Jinghua Misuàn (荆华密算) closes angel round of “tens of millions” RMB to push AI confidential computing
Funding and focus
It has been reported that Jinghua Misuàn (荆华密算) has closed an angel financing round worth several tens of millions of RMB to accelerate development and commercialization of its AI confidential computing stack. The round was reportedly led by Shengjing Jiacheng Venture Capital (盛景嘉成创投), with strategic participation from Guolian Co., Ltd. (国联股份), Beyondsoft (博彦科技) and returning investor Inno-Creation Fund; Guangyuan Capital (光源资本) served as financial adviser. Proceeds will go toward R&D of a high‑performance AI confidential computing platform, verification of a domain‑specific secure compute chip, and commercial roll‑out across government, finance, healthcare and legal sectors.
Technology and partnerships
Jinghua Misuàn says it focuses on privacy‑preserving computing for AI — enabling secure model training and inference on sensitive data without exposing plaintext to external models or services. It has been reported that the company, working with Professor Ren Ju’s lab at Tsinghua University, reconstructed AI operators to run confidentially on domestic heterogeneous GPUs without relying on GPU‑TEE, and claims to have cut AI confidential‑computing time costs by 3–4 orders of magnitude; a prototype chip design has already been validated on FPGA. The company offers localized deployment for enterprises, a confidential inference platform for developers and consumers, and a confidential training engine that supports encrypted data exchange; multiple pilot projects are underway.
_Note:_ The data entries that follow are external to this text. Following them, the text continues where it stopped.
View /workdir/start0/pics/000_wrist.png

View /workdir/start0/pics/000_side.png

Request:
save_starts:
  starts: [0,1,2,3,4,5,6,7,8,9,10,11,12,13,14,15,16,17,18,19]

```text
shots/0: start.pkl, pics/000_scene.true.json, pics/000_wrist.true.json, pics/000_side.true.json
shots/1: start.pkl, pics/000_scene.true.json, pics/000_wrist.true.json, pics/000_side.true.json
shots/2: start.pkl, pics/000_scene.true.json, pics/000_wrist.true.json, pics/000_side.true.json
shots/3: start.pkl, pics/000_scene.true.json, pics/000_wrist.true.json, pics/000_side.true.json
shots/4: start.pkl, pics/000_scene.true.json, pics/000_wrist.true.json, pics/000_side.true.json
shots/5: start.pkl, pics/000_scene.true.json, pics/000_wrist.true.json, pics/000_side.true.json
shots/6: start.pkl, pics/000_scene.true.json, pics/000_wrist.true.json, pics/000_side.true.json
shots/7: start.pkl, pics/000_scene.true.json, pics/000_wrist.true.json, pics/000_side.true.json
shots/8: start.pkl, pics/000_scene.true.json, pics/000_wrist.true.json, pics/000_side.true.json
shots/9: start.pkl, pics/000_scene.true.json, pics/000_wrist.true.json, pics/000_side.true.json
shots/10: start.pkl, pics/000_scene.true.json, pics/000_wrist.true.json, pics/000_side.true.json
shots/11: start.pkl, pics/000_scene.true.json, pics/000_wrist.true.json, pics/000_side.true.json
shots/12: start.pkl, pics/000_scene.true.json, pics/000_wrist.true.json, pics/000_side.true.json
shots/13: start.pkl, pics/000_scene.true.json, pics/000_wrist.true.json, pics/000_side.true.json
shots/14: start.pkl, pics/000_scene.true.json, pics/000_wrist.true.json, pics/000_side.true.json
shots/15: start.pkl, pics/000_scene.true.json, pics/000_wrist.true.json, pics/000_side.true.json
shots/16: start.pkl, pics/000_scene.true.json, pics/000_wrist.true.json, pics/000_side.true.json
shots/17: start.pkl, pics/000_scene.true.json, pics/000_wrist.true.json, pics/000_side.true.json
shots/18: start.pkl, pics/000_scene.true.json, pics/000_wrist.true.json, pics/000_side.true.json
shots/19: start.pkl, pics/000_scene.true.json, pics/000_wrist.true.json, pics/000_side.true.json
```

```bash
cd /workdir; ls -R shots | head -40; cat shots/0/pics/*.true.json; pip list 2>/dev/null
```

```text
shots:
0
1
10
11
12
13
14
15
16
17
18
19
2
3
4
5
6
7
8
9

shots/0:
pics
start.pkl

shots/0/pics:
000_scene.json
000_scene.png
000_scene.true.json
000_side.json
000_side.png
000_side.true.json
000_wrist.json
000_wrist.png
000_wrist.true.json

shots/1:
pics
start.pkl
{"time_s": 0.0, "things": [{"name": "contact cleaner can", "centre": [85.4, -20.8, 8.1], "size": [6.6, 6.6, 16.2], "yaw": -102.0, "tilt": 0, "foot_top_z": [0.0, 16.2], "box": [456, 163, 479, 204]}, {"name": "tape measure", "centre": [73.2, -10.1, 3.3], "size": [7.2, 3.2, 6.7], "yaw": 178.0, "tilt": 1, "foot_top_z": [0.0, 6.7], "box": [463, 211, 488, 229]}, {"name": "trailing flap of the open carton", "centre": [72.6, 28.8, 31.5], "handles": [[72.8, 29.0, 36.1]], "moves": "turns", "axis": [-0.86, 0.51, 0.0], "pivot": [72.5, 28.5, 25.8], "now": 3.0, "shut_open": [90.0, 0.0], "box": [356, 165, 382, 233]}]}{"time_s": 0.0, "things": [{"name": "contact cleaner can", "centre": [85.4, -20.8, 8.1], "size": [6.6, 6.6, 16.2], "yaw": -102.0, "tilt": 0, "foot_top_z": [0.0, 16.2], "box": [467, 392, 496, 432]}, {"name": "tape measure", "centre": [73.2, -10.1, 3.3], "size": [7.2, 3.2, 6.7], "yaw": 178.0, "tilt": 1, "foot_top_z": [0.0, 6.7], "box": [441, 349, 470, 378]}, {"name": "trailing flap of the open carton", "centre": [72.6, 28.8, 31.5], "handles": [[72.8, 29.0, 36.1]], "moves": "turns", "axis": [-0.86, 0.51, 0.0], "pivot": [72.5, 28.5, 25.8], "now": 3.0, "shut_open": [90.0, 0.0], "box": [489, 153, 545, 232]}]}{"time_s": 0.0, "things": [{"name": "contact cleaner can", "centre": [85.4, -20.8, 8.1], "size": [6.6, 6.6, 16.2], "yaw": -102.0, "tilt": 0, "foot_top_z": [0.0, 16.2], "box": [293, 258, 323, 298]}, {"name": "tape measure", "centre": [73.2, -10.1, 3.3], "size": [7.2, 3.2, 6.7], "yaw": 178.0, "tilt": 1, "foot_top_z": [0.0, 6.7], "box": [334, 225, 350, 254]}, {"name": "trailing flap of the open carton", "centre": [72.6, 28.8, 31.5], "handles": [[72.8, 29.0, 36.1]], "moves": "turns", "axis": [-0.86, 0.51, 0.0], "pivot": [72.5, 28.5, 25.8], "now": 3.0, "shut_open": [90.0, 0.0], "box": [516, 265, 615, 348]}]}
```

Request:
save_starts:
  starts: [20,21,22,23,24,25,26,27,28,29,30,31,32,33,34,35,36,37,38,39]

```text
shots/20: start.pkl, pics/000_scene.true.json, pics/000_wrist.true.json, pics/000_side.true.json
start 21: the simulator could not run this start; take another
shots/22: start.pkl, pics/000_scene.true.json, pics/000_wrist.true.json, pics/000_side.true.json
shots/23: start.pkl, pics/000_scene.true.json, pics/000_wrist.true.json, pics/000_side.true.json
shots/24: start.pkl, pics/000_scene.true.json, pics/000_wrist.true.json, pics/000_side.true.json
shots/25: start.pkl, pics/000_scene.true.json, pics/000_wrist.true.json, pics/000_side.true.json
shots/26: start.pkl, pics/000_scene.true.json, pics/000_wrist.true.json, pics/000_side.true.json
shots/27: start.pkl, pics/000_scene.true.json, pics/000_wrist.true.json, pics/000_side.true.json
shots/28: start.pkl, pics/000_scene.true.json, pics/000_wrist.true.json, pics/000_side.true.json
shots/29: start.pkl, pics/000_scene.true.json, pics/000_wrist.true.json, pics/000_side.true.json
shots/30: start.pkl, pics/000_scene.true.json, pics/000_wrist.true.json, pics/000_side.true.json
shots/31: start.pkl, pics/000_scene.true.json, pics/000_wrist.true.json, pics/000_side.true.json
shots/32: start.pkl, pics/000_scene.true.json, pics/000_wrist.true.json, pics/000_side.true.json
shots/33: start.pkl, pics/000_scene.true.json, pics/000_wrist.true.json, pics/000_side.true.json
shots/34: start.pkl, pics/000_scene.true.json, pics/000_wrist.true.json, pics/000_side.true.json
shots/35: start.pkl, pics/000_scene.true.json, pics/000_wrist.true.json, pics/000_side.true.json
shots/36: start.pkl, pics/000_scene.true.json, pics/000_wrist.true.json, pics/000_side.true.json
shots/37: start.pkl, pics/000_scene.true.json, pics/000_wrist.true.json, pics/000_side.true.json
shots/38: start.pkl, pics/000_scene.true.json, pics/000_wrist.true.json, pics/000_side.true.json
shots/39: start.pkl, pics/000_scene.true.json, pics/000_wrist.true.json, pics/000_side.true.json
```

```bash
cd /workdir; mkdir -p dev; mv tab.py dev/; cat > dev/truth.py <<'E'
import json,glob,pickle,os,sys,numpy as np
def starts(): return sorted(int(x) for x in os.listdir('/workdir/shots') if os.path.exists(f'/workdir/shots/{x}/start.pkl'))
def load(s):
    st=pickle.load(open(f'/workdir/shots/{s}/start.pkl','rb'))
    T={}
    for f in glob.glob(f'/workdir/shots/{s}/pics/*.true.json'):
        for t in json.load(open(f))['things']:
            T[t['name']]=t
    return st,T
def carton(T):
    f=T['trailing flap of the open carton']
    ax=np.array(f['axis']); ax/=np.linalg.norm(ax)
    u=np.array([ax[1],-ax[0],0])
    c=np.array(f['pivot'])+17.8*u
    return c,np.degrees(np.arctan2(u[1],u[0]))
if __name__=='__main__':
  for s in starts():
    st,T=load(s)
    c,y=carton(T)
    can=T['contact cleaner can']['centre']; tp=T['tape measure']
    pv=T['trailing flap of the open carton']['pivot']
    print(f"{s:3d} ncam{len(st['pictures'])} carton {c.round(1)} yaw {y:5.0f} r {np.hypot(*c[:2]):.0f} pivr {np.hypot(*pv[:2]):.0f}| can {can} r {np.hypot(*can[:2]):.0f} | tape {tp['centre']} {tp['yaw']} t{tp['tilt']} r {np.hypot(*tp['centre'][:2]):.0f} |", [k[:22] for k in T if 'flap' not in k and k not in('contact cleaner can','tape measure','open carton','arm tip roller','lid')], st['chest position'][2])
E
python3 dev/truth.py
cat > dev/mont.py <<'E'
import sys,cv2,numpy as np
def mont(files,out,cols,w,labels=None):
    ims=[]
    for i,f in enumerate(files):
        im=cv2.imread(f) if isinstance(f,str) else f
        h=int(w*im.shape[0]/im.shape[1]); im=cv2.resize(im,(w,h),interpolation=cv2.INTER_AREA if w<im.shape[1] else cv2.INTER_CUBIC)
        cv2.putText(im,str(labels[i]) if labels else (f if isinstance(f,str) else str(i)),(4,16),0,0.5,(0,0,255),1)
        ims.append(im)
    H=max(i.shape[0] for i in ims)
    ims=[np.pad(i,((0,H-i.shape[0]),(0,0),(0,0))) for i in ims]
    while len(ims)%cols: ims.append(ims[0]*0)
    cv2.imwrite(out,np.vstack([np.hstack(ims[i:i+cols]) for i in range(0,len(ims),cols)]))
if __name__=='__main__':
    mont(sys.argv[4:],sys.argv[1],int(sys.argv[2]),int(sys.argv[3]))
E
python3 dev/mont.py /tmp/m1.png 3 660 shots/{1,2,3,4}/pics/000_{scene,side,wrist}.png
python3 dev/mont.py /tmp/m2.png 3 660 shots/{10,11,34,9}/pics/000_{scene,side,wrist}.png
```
Market implications and geopolitical context
Why does this matter? As AI agents gain autonomous decision‑making and file‑handling abilities, traditional “encrypt‑before‑upload” approaches struggle to contain millisecond‑scale overreach and data exfiltration risks. Jinghua Misuàn positions confidential computing as the underlying trust layer that could make enterprise AI adoption feasible. Geopolitically, the work also aligns with China’s push for compute and chip self‑reliance amid export controls and broader supply‑chain pressures: compatibility with domestic GPUs and a homegrown secure‑compute chip are strategic as well as commercial priorities. With industrial investors on board who bring customer access — notably Guolian’s network of manufacturing clients and Beyondsoft’s overseas compliance expertise — the company aims to couple technical claims with route‑to‑market partners rather than merely raise capital.